Il problema della natura e dell’esistenza del male è alla base anzitutto delle principali religioni, passando poi alla filosofia e dando luogo a soluzioni che oscillano fra la negazione dell’esistenza del male e la negazione dell’onnipotenza di Dio.



Secondo l’insegnamento indù, per voler fare un esempio, il male non esiste poiché fa parte del mondo illusorio dei fenomeni; per lo zoroastrismo, antica religione persiana, così pure per l’antica setta dei manichei, il male dipende dall’esistenza di una divinità malvagia, contro cui è costretta a combattere la divinità buona. Nel libro biblico di Giobbe non si dà ragione per le sue sofferenze: la Scrittura suggerisce che le misteriose vie del Signore eccedono l’umana comprensione.

Nel III e IV secolo, all’affermarsi della teologia cristiana, divenne urgente una trattazione teorica del problema del male, poiché la dottrina del cristianesimo si fondava sull’esistenza di un Dio onnipotente e buono, ma contemporaneamente riconosceva la reale esistenza del male.

Col vertere del IV secolo Sant’Agostino formulò la soluzione maggiormente accettata dai pensatori cristiani successivi. Prima aveva accolto la teologia dualistica del manicheismo, in un secondo tempo, dopo la lettura di opere neoplatoniche e attraverso l’insegnamento di sant’Ambrogio, si convertì al cristianesimo ed accettò la teologia cristiana di un Dio buono, creatore dell’universo, con la presenza del male nel mondo.

Secondo Sant’Agostino il male non può essere opera di Dio, perché quanto creato da Dio non può che essere buono; il male, è privazione, o assenza di bene, così come il buio è assenza di luce. Può accadere, tuttavia, che qualcosa, pur creato buono, si corrompa, permettendo al male di insinuarsi nel mondo, qualora ogni creatura dotata di libero arbitrio, angeli, demoni e uomini, rifiutino i beni supremi, o assoluti, optando per quelli inferiori e relativi.  Secondo Sant’Agostino, può accadere che, da analisi immediata e superficiale, sia additata a male qualcosa che potrebbe risultare bene se considerata sub specie aeternitatis; dalla prospettiva eterna di Dio, ogni cosa è bene.

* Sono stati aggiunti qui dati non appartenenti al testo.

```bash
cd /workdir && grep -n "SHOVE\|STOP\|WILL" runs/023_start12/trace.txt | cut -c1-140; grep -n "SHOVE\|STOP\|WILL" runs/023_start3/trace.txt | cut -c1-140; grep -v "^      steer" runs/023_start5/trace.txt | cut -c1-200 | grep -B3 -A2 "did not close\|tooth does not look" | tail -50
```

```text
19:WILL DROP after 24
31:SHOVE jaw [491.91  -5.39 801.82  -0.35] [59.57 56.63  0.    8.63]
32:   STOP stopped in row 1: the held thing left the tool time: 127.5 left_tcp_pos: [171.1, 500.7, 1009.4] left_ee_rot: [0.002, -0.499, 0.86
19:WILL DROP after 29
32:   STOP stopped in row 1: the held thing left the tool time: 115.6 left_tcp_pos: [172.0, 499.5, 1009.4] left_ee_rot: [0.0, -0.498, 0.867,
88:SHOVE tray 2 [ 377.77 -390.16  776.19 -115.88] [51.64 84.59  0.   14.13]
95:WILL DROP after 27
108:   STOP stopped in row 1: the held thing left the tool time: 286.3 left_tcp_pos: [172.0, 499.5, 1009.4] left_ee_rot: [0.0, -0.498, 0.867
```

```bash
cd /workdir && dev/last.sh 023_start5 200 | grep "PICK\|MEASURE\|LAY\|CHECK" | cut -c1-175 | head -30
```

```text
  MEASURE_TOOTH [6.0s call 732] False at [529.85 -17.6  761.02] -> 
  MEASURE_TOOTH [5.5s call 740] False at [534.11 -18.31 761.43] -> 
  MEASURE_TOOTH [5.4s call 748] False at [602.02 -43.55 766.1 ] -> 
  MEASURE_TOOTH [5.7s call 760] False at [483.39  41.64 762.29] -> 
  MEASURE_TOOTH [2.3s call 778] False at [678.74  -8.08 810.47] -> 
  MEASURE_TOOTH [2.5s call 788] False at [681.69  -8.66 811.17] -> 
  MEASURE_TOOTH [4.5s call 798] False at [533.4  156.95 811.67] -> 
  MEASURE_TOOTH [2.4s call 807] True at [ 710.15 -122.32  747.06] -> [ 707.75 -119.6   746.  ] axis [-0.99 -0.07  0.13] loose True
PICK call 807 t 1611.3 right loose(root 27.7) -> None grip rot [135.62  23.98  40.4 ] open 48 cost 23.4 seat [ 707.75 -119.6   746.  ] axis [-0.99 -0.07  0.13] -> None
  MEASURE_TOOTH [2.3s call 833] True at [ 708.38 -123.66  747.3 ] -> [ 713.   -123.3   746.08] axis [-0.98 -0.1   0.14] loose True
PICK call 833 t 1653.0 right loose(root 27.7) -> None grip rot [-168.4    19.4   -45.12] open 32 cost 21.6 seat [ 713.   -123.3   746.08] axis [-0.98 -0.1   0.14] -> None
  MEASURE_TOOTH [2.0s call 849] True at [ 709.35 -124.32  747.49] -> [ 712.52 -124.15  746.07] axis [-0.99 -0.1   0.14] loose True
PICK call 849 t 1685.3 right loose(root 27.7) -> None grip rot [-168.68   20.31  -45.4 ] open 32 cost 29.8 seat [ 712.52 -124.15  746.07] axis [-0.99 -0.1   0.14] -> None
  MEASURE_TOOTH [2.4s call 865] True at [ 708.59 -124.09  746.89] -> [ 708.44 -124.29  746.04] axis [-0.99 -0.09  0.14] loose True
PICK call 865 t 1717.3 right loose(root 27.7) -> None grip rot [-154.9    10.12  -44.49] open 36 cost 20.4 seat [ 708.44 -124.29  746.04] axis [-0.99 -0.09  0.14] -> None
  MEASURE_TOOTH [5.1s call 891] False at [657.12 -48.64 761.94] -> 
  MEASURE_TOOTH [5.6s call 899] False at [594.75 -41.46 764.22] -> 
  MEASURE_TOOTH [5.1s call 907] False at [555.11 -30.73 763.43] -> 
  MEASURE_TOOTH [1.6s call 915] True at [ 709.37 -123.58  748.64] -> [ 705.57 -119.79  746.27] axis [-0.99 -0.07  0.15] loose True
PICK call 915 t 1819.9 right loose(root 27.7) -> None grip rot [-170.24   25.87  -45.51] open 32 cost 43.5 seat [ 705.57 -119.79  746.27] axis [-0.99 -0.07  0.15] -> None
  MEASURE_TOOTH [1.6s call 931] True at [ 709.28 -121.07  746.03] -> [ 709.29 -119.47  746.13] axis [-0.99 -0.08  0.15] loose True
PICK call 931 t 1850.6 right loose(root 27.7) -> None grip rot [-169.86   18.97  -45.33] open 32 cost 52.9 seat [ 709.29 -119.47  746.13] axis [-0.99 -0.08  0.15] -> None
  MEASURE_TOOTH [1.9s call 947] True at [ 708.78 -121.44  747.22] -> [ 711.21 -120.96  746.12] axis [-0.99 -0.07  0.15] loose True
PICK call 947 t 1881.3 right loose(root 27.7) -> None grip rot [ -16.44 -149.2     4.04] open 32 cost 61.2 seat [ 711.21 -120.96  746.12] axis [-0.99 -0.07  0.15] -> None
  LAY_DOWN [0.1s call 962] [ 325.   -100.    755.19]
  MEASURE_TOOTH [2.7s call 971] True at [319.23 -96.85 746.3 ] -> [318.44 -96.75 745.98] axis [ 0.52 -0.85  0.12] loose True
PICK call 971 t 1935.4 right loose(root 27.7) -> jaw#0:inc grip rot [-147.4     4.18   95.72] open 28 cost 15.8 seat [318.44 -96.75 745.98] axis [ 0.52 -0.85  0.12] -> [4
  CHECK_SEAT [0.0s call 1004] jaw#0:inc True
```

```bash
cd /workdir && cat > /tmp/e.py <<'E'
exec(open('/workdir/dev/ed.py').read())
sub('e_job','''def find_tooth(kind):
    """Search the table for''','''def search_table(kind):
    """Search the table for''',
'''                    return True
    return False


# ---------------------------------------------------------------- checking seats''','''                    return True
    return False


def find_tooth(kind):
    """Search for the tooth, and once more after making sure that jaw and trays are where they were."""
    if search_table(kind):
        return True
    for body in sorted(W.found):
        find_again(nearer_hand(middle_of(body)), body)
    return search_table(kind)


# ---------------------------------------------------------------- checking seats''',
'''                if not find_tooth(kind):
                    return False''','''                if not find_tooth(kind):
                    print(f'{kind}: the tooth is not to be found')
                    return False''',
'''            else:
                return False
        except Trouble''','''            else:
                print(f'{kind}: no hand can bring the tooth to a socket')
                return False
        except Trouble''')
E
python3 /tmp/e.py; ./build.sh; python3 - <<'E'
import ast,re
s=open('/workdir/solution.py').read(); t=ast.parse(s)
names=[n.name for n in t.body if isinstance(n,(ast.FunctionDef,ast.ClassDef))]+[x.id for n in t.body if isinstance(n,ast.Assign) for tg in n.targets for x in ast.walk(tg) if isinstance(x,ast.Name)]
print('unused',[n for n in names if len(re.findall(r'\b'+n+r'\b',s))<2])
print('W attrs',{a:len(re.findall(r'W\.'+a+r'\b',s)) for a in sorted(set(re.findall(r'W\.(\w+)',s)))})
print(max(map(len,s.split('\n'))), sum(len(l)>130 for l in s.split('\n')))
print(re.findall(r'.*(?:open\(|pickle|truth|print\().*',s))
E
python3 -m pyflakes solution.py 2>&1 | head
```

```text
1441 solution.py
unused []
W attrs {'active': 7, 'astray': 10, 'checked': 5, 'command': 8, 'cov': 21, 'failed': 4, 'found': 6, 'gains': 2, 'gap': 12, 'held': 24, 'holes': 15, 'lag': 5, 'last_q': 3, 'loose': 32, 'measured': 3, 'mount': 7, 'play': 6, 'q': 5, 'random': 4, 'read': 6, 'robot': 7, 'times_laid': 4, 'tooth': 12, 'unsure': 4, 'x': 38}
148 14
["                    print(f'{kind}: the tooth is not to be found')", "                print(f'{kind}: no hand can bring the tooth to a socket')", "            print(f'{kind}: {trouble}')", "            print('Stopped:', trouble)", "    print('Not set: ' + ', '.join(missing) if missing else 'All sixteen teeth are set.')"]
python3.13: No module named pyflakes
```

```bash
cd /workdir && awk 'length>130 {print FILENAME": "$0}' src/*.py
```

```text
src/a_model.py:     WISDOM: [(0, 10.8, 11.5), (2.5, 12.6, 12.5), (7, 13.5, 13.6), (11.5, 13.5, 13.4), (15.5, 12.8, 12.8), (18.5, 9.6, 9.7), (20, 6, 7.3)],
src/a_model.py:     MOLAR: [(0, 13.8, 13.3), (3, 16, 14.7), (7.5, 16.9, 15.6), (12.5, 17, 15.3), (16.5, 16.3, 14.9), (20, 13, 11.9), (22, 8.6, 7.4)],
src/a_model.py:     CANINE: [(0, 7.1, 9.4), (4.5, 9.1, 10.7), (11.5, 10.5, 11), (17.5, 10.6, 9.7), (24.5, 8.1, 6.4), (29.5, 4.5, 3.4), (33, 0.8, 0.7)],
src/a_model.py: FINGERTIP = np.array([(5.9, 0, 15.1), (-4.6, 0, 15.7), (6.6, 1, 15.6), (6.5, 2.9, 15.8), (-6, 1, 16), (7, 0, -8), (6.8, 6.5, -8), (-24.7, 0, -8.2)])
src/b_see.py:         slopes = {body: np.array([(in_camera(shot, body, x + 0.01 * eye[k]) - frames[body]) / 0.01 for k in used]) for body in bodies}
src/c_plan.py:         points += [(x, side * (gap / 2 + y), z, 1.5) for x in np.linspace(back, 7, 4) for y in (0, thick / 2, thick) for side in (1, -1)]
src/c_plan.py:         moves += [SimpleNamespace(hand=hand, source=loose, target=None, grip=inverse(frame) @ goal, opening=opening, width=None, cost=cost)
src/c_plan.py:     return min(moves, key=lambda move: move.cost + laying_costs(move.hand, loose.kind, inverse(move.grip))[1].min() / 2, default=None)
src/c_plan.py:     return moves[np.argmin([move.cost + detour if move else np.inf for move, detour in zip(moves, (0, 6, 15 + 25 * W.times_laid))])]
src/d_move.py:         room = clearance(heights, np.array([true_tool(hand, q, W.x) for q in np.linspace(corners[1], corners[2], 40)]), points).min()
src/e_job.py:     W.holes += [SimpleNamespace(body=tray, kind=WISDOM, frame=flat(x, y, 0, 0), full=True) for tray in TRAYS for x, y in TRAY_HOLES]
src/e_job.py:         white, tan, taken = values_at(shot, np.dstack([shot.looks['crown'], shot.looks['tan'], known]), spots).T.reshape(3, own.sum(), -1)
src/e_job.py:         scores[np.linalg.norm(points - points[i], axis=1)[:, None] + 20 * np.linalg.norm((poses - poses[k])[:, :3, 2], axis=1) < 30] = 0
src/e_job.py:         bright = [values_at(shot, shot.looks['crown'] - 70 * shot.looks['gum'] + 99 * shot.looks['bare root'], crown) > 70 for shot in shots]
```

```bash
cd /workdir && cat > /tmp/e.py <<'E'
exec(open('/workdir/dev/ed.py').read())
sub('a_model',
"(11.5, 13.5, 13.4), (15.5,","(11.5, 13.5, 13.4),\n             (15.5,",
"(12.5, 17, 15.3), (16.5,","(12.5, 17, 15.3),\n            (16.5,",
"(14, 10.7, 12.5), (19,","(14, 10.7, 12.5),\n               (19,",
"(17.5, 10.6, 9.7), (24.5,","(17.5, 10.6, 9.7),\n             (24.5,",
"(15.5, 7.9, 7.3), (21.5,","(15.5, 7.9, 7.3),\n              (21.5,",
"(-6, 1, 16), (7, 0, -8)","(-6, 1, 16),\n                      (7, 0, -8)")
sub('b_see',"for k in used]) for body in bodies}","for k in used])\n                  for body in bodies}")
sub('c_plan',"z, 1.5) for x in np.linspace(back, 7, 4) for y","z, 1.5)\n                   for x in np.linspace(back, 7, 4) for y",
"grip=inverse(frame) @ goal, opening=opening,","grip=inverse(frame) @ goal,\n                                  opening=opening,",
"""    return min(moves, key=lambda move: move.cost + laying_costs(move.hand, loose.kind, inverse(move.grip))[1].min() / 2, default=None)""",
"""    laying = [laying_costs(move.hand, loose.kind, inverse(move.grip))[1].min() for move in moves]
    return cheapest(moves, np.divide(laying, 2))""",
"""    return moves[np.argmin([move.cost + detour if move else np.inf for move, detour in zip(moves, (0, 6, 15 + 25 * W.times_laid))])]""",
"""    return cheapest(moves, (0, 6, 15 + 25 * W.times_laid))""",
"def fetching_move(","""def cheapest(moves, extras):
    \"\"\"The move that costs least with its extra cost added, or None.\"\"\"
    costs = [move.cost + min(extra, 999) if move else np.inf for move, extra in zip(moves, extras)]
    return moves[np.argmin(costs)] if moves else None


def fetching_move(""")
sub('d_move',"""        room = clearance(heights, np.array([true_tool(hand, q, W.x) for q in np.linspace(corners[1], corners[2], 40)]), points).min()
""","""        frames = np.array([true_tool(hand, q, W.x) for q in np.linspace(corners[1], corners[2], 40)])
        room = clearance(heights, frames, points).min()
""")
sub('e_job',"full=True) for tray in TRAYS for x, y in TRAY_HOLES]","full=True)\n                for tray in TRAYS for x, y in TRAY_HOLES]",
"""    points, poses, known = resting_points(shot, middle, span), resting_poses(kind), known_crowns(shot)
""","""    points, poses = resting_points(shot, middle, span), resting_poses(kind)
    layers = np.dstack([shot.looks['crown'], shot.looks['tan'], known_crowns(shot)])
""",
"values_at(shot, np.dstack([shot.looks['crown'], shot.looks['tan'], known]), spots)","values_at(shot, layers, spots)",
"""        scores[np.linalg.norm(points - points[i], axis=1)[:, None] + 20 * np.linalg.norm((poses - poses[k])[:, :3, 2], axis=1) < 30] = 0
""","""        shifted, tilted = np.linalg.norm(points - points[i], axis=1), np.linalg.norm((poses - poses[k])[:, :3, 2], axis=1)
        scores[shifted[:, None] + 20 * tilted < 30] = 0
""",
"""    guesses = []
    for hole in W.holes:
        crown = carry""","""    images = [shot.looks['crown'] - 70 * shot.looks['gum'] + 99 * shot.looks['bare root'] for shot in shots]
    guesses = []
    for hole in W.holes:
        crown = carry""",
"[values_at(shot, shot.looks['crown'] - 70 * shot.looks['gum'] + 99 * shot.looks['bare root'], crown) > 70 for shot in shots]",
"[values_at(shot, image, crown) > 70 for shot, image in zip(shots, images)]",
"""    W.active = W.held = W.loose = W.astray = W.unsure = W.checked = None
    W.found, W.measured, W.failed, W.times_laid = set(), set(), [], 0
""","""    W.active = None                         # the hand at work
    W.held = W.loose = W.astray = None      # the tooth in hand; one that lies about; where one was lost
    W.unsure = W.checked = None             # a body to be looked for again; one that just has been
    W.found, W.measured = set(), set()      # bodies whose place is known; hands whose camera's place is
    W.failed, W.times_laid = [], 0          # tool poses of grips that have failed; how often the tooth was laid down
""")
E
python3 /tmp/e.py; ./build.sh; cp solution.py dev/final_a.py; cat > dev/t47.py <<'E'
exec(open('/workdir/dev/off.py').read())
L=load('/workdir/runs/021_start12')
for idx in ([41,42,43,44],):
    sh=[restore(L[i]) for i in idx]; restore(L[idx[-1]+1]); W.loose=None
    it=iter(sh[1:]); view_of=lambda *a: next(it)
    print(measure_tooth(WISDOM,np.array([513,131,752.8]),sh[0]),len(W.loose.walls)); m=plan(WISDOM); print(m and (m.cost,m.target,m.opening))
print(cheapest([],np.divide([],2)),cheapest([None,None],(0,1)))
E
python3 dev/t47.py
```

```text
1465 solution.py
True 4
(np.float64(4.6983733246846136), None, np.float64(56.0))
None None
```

Le teorie agostiniane esercitarono un profondo influsso sui teologi cattolici del Medioevo come san Tommaso D’Aquino, e sui teologi della Riforma protestante, particolarmente su Martin Lutero e Giovanni Calvino.

Gottfried Wilhelm Leibniz, filosofo tedesco del XVII secolo, asserì l’irrealtà del male, definendo il mondo creato da Dio il”migliore dei mondi possibili” . L’ottimismo metafisico di Leibniz, durante l’Illuminismo, venne criticato sia da Voltaire che da David Hume, i quali respinsero la dottrina secondo cui la quantità di dolore immenso e la sofferenza possono essere giustificati perché facenti parte di un benevolo disegno divino.

La credenza nella certezza del progresso fu indebolita dalle guerre e dalle persecuzioni del XX secolo. Il male diventò l’oggetto di analisi di teologi e filosofi. In relazione alla Shoah ci si è chiesti se la sofferenza estrema possa trovare una giustificazione teologica. Sulla scia di Nietzsche alcuni pensatori hanno teorizzato la non esistenza di Dio; altri, ripartendo dalla teoria di Giobbe si sono fermati davanti alla imperscrutabilità delle vie del Signore. Il dibattito sul bene e sul male rimane sempre aperto in quanto bene e male sono in eterna lotta.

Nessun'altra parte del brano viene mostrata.